A writable global section is an area of memory that can be accessed (read and modified) by more than one process. On uniprocessor or SMP systems, access to a single global section with an appropriate read or write instruction is atomic on VAX and Alpha systems. Therefore, no other synchronization is required.

An appropriate read or write on VAX systems is an instruction that is a naturally aligned byte, word, or longword, such as a MOVx instruction, where x is a B for a byte, W for a word, or L for a longword. On Alpha systems, an appropriate read or write instruction is a naturally aligned longword or quadword, for instance, an LDx or write STx instruction where x is an L for an aligned longword or Q for an aligned quadword.

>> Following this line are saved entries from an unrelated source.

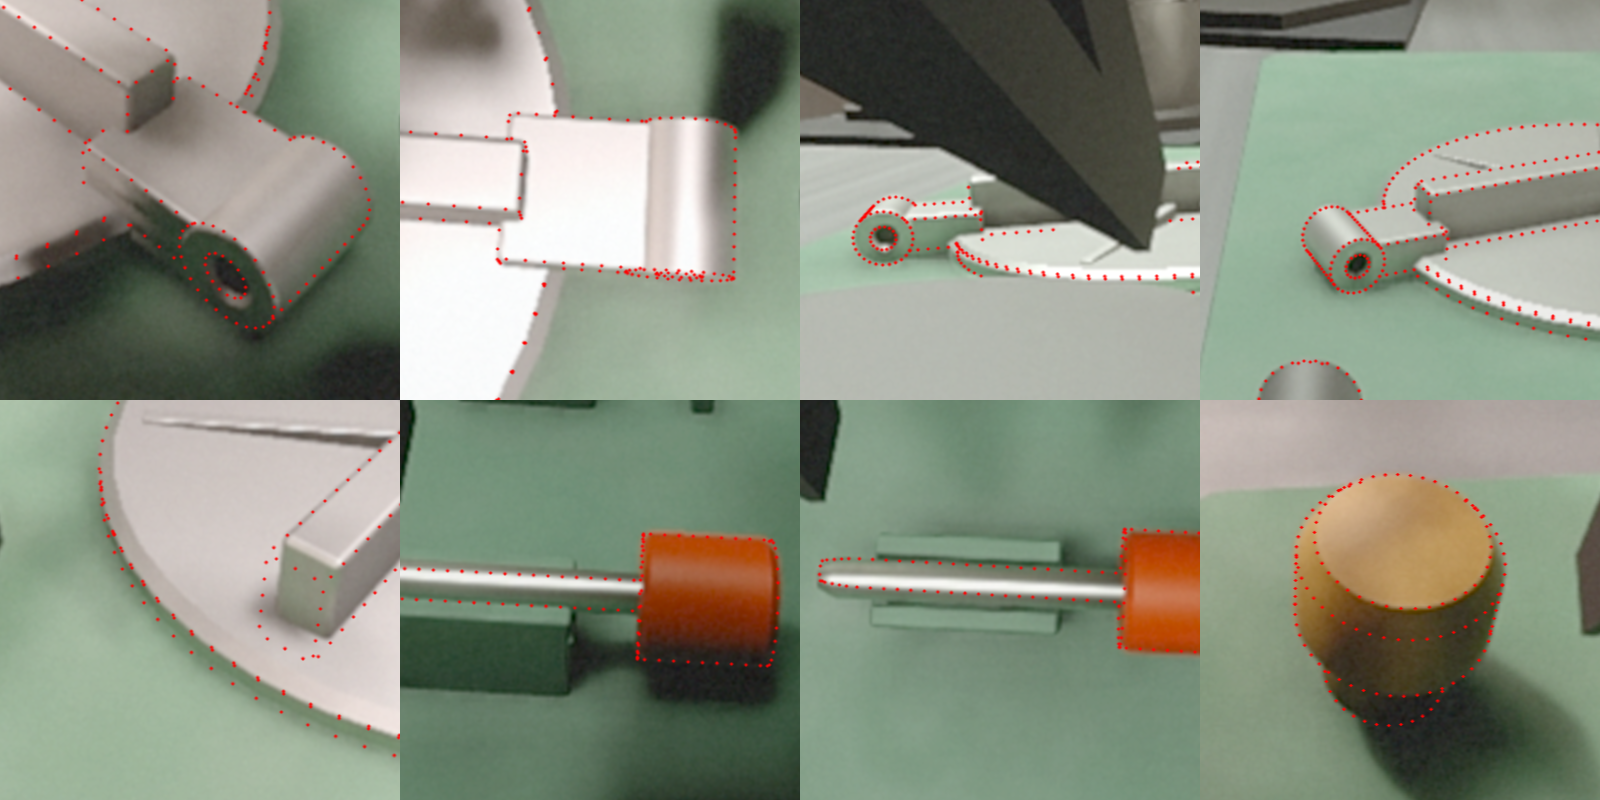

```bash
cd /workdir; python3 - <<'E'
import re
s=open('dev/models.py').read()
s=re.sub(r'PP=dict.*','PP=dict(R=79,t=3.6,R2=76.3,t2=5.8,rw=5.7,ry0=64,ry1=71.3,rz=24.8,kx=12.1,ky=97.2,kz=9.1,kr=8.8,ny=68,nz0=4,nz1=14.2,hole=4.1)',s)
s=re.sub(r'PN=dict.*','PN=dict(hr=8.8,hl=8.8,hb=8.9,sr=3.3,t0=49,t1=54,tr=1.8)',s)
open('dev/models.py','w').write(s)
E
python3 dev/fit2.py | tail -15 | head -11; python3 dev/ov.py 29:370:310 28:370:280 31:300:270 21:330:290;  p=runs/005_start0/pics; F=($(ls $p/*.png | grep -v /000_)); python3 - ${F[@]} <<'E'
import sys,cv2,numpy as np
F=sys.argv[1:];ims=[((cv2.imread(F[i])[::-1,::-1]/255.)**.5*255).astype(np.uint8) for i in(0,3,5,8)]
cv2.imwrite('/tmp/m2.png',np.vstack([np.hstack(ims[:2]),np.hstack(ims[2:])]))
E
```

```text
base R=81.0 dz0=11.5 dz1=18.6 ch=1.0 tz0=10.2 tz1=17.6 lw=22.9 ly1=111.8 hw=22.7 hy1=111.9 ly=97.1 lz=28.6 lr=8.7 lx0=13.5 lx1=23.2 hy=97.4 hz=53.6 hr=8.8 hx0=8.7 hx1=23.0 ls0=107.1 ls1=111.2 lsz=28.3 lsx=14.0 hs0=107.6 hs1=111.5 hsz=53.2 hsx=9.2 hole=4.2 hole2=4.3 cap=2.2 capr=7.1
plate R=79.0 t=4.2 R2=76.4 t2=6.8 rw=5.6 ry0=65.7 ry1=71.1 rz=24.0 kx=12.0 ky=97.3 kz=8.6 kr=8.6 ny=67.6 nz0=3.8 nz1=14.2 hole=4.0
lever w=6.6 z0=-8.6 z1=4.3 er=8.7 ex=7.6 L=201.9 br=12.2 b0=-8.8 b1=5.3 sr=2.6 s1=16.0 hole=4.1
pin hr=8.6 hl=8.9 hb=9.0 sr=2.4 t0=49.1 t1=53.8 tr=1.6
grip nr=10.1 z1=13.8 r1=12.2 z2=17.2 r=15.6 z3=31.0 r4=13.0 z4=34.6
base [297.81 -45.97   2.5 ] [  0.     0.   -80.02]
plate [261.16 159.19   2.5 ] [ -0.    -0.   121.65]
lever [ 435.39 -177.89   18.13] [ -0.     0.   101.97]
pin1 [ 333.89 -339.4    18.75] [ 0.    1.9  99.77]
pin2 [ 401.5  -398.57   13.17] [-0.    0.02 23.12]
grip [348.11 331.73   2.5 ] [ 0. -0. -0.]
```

On both VAX and Alpha multiprocessor systems, for a read-modify-write sequence on a multiprocessor system, two or more processes can execute concurrently, one on each processor. As a result, it is possible that concurrently executing processes can access the same locations simultaneously in a writable global section. If this happens, only partial updates may occur, or data could be corrupted or lost, because the operation is not atomic. Unless proper interlocked instructions are used on VAX systems or load-locked/store-conditional instructions are used on Alpha systems, invalid data may result. You must use interlocked or load-locked/store-conditional instructions or other synchronizing techniques, such as locks or event flags.

On a uniprocessor or SMP system, access to multiple locations within a global section with read or write instructions or a read-modify-write sequence is not atomic on VAX and Alpha systems. On a uniprocessor system, an interrupt can occur that causes process preemption, allowing another process to run and access the data before the first process completes its work. On a multiprocessor system, two processes can access the global section simultaneously on different processors. You must use a synchronization technique such as a spin lock or event flags to avoid these problems.

Check existing programs that use writable global sections to ensure that proper synchronization techniques are in place. Review the program code itself; do not rely on testing alone, because an instance of simultaneous access by more than one process to a location in a writable global section is rare.

If an application must use queue instructions to control access to writable global sections, ensure that it uses interlocked queue instructions.